Hayır,sadece yalnızdı. Yalnız kalmıştı. Yaptığı şeyden dolayı utanıyordu. Düşününce zaten yalnız kalması gerekiyordu gibi geliyordu.
Marketin önünde dikilmeyi bırakıp içeri girdi.

Bir süre sonra gözüne çarpan şeylere baktı. Renk renk çeşit çeşit çiçeğe baktı küçük bir tebessümle.
Hepsi de insanlara benziyordu. Her birinin farklı renkleri vardı. Bazıları koyu bazıları saf beyaz. Siyah güller çok güzeldi ama bir o kadar da çirkin. Beyaz papatyalar da muhteşemdi fakat bunların kusuru yoktu. Arada kalan pembe,mor gibi renklere baktı sonra. Onlar da arada kalmış insanları hatırlattı kıza. Kötü mü iyi mi olduğunu bilmeyen.
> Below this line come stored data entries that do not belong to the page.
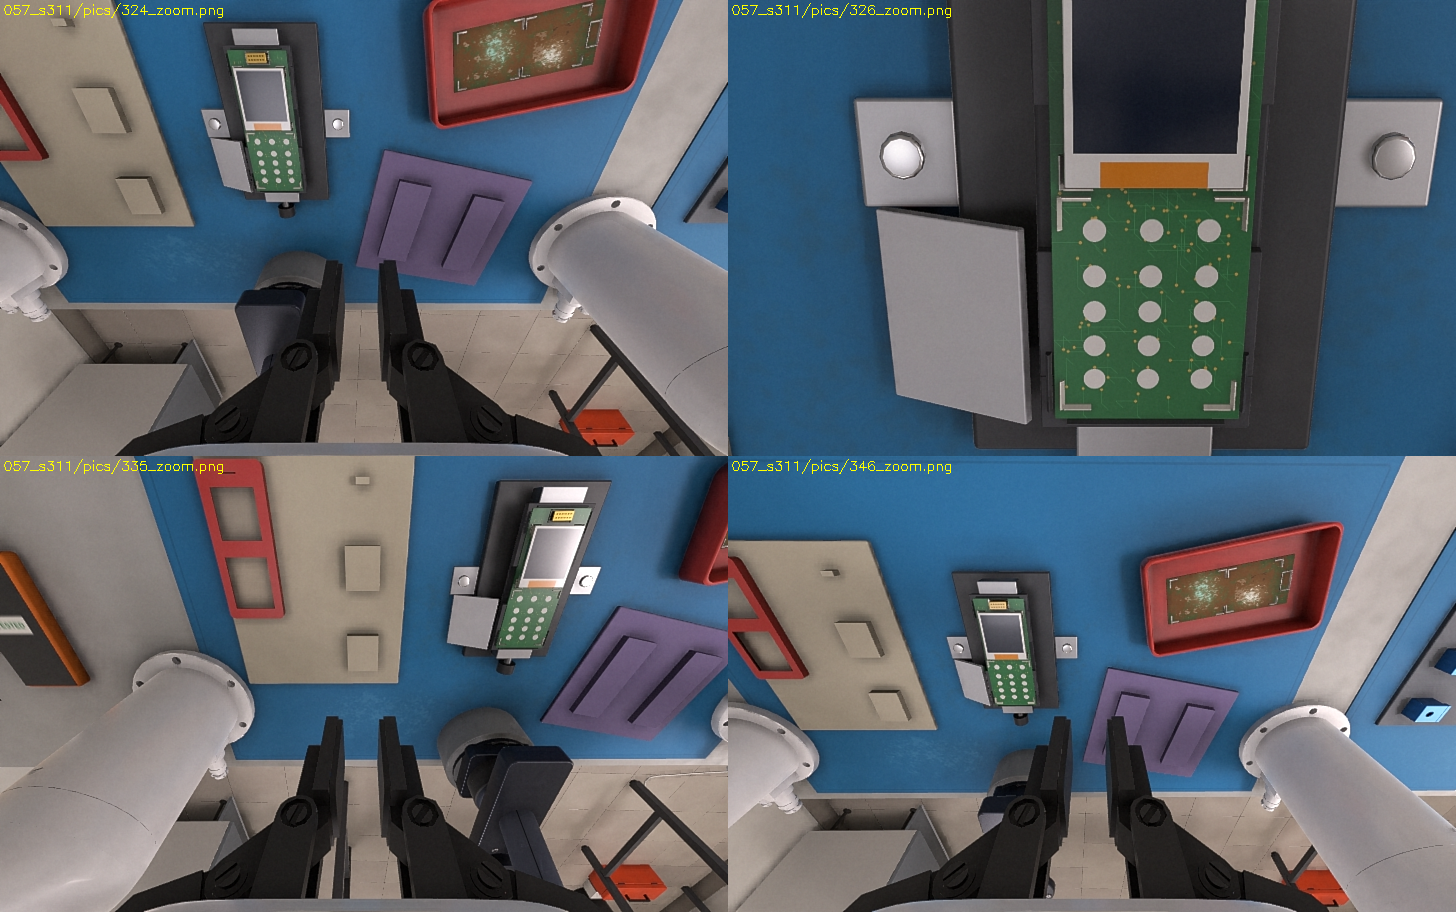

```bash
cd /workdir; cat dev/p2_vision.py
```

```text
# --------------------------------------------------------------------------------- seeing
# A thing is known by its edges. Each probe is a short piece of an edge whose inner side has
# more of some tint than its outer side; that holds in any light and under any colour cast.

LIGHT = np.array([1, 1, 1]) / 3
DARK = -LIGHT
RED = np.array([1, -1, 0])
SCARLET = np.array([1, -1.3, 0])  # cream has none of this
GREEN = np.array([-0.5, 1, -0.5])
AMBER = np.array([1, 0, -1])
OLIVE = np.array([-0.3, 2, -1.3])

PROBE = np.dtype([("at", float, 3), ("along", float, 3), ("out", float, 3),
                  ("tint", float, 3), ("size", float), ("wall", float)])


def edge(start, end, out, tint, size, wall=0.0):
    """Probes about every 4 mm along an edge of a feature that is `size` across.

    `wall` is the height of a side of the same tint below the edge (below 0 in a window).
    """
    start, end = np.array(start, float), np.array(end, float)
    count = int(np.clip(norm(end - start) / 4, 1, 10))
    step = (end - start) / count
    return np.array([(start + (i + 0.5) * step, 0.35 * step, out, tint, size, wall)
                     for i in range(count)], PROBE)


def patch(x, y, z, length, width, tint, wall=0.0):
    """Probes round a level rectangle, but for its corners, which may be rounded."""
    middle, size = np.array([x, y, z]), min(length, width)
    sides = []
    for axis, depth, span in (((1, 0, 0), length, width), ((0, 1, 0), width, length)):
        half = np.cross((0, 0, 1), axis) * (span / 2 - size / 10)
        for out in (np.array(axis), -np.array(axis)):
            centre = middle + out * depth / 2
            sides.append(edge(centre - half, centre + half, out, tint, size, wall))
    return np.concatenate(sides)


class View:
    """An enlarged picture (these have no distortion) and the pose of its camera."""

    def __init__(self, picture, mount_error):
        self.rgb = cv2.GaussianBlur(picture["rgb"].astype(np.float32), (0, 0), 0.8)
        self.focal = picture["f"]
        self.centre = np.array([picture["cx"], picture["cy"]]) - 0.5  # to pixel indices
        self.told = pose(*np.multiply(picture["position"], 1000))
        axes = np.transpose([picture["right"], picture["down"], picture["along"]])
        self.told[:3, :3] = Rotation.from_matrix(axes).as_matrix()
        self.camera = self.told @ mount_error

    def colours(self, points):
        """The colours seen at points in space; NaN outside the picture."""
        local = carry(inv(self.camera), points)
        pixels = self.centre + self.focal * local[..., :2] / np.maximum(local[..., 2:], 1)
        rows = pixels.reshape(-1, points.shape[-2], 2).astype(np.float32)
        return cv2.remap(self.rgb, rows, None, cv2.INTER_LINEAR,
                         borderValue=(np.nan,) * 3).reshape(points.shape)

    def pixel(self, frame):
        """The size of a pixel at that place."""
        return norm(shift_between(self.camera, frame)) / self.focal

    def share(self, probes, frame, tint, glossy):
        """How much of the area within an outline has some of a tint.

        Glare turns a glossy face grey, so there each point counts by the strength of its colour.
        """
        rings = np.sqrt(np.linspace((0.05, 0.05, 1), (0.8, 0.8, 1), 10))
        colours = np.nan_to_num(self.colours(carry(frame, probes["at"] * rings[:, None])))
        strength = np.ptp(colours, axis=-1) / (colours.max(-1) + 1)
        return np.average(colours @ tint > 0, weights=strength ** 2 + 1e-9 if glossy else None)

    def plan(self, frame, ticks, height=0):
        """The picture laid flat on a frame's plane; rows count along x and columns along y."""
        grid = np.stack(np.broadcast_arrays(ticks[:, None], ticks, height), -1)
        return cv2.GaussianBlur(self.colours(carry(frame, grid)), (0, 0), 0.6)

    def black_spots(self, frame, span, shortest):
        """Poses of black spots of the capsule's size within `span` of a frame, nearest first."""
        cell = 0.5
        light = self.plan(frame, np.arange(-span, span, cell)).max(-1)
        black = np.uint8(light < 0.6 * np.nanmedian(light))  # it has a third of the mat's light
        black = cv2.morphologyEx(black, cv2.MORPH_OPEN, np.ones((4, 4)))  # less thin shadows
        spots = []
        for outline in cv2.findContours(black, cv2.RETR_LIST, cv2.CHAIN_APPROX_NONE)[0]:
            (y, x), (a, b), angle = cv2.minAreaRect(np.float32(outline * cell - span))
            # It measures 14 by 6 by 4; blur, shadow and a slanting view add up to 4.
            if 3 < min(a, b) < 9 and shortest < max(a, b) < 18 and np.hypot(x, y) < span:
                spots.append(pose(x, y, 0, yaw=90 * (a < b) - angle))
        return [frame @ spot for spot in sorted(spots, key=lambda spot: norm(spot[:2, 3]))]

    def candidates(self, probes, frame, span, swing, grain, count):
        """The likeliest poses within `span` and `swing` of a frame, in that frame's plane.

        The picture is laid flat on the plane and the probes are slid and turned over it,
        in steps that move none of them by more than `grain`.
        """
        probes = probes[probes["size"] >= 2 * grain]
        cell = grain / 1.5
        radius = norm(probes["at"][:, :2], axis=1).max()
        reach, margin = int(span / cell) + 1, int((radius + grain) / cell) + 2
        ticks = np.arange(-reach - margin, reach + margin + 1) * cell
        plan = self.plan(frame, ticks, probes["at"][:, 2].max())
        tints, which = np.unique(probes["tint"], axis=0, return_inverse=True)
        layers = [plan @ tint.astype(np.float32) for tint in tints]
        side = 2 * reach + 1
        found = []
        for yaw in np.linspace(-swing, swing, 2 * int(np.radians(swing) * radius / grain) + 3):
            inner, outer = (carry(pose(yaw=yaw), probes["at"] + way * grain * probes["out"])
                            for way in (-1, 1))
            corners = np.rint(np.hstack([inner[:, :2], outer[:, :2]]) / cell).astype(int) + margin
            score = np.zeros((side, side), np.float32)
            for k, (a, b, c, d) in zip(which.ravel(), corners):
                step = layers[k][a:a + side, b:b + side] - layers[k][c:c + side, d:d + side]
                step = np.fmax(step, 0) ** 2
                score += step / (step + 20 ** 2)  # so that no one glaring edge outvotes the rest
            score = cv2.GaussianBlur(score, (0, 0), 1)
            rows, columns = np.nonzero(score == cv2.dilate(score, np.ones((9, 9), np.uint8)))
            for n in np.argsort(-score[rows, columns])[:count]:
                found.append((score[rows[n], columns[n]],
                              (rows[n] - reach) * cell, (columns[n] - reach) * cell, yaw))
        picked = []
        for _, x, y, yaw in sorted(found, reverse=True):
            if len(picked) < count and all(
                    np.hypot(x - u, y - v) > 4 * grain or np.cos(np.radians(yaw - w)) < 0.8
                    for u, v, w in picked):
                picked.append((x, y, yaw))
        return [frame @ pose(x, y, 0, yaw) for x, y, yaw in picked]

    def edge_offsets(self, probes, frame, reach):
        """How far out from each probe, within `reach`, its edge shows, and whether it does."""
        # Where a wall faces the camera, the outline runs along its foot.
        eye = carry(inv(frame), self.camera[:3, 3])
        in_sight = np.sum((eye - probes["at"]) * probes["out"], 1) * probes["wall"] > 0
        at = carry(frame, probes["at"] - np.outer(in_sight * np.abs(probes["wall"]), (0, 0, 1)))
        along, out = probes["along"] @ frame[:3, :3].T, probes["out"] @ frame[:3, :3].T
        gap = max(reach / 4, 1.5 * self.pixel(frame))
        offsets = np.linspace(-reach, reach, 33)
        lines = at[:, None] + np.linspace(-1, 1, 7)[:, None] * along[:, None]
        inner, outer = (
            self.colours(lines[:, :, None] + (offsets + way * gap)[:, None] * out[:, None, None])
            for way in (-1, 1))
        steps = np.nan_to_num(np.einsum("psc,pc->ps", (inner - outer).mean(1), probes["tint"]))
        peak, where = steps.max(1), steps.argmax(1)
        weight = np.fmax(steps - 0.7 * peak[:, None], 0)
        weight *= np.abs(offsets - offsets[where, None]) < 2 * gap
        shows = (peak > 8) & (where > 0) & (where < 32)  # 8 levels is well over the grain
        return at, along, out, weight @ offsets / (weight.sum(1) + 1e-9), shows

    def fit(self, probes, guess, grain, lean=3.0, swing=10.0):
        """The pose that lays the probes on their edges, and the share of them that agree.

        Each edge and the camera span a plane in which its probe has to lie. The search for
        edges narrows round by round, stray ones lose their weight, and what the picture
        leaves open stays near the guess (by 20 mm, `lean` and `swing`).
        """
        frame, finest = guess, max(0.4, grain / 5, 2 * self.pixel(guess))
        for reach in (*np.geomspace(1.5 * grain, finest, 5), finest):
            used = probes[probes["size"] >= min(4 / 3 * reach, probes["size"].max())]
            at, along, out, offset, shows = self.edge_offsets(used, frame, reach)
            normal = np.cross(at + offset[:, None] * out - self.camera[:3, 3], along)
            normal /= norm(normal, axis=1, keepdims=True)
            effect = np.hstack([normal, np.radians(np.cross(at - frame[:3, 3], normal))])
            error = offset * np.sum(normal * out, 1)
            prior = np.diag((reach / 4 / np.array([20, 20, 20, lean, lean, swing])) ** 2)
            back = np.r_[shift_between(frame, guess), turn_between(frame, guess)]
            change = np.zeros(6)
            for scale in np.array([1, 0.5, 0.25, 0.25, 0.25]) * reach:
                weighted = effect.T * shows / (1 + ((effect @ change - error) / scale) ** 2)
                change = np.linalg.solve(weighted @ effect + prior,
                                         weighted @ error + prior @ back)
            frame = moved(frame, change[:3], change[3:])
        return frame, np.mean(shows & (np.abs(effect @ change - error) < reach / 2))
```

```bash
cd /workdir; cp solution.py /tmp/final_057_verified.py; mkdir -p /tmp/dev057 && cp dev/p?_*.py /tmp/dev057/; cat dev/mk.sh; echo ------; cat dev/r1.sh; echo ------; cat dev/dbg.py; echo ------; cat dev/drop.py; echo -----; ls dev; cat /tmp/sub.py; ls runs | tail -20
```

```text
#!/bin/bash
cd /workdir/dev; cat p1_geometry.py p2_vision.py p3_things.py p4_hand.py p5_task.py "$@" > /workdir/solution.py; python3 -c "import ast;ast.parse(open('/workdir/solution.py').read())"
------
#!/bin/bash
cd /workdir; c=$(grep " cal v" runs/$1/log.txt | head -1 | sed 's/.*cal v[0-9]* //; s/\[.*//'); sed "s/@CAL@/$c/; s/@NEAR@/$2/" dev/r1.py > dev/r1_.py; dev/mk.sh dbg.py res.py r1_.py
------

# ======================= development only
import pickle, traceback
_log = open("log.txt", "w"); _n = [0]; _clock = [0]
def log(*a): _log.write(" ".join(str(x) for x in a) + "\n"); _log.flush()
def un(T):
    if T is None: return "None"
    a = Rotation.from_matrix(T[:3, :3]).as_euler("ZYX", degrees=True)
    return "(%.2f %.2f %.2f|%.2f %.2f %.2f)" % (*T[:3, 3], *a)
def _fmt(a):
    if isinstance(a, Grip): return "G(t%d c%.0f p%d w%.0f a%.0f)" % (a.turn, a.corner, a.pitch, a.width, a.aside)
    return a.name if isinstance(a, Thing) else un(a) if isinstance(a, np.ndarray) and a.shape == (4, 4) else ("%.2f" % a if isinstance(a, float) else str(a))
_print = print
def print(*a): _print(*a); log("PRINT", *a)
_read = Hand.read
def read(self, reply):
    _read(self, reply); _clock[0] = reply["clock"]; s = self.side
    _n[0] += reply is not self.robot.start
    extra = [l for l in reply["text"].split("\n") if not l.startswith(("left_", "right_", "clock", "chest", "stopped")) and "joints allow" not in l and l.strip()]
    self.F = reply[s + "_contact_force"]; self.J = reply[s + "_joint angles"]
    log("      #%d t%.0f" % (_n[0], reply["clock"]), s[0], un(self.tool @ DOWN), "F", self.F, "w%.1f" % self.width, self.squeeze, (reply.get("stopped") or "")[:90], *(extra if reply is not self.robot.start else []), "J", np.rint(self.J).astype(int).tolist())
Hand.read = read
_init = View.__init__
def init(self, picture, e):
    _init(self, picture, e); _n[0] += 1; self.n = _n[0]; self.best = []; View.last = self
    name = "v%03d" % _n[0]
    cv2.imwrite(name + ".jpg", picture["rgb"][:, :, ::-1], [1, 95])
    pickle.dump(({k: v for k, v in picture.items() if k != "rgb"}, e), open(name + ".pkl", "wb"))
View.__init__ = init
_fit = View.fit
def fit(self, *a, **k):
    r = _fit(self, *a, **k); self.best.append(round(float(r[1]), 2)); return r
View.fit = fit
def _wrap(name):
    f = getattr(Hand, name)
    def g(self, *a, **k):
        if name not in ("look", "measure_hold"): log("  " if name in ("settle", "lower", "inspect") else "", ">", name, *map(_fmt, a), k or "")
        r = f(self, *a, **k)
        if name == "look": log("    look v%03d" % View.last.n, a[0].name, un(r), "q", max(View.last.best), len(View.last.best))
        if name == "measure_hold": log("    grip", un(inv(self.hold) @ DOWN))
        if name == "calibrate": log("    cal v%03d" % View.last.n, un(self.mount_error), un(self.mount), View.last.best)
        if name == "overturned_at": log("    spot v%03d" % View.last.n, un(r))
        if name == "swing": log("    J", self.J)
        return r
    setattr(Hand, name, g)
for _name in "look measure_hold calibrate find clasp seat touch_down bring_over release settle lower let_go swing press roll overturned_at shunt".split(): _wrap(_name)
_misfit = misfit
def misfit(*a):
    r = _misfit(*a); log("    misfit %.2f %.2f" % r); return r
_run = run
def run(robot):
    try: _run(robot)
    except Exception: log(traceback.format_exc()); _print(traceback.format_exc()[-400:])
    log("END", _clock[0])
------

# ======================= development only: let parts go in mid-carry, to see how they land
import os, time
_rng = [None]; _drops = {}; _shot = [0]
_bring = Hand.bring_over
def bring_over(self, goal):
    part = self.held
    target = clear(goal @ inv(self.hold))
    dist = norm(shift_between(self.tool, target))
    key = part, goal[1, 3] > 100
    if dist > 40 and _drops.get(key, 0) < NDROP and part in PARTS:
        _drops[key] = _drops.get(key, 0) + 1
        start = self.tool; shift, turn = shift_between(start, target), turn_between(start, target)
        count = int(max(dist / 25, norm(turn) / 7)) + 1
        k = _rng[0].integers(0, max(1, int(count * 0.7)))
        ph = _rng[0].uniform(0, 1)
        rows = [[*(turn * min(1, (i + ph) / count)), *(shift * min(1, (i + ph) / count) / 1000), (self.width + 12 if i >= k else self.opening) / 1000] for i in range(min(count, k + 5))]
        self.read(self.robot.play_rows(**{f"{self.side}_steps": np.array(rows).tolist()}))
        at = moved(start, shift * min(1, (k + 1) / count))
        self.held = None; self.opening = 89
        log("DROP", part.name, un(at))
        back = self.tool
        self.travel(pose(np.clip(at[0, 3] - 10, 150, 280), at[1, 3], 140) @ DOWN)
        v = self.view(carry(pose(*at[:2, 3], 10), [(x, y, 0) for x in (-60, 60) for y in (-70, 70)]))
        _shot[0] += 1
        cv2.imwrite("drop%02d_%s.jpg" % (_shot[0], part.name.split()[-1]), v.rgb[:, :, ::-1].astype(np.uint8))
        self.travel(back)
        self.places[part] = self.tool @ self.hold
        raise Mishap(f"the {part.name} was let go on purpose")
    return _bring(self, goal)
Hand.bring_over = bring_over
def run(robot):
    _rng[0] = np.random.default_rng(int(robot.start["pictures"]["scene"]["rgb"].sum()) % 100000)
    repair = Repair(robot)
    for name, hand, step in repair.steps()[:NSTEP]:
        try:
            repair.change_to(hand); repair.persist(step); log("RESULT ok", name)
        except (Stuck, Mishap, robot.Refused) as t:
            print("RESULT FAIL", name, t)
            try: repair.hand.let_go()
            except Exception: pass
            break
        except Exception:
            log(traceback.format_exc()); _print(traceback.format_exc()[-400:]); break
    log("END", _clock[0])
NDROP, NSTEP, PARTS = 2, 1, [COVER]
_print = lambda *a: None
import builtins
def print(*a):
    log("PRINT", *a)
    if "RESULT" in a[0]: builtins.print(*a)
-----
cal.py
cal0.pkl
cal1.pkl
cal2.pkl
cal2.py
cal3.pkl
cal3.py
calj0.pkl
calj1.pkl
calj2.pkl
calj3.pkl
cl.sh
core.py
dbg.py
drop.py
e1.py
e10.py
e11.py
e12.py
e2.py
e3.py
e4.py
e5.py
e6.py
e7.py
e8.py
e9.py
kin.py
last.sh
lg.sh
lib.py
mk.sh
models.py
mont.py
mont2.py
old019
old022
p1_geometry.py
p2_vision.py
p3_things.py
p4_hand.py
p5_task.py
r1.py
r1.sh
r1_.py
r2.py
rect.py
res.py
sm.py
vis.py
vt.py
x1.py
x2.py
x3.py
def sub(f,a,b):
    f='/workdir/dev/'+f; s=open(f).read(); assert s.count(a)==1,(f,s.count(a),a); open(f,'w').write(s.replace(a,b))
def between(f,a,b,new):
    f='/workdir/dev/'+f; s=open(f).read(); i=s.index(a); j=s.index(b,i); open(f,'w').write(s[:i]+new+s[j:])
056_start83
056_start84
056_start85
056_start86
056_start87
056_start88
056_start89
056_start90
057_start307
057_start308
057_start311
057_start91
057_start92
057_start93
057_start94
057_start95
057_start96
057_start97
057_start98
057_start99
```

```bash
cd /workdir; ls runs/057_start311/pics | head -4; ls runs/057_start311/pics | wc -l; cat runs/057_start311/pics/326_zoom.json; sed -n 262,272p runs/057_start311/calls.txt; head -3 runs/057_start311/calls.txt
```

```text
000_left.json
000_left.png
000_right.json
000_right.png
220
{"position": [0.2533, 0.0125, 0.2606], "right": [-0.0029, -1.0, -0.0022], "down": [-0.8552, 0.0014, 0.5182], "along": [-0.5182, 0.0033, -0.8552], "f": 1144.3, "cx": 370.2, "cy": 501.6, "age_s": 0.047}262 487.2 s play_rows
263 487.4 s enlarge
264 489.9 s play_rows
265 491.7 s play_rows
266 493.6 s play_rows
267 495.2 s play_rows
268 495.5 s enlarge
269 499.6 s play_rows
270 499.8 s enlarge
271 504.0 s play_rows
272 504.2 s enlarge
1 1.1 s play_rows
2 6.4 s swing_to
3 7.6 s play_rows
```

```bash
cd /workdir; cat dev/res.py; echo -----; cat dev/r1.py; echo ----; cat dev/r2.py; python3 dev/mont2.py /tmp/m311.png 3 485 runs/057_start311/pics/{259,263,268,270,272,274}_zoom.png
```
Genç kız tebessümünü silmeden siyah güle uzandı. Annesi onu her zaman beyaz papatyalara benzetirdi. Tabi yanlış hatırlamıyorsa kız. Oysa şimdi bu yaptıklarını görse dehşete düşerdi.
Kız dolu gözlerle siyah gülü kokladı. Harika kokuyordu. Tıpkı bir parfüm gibi. Sahte.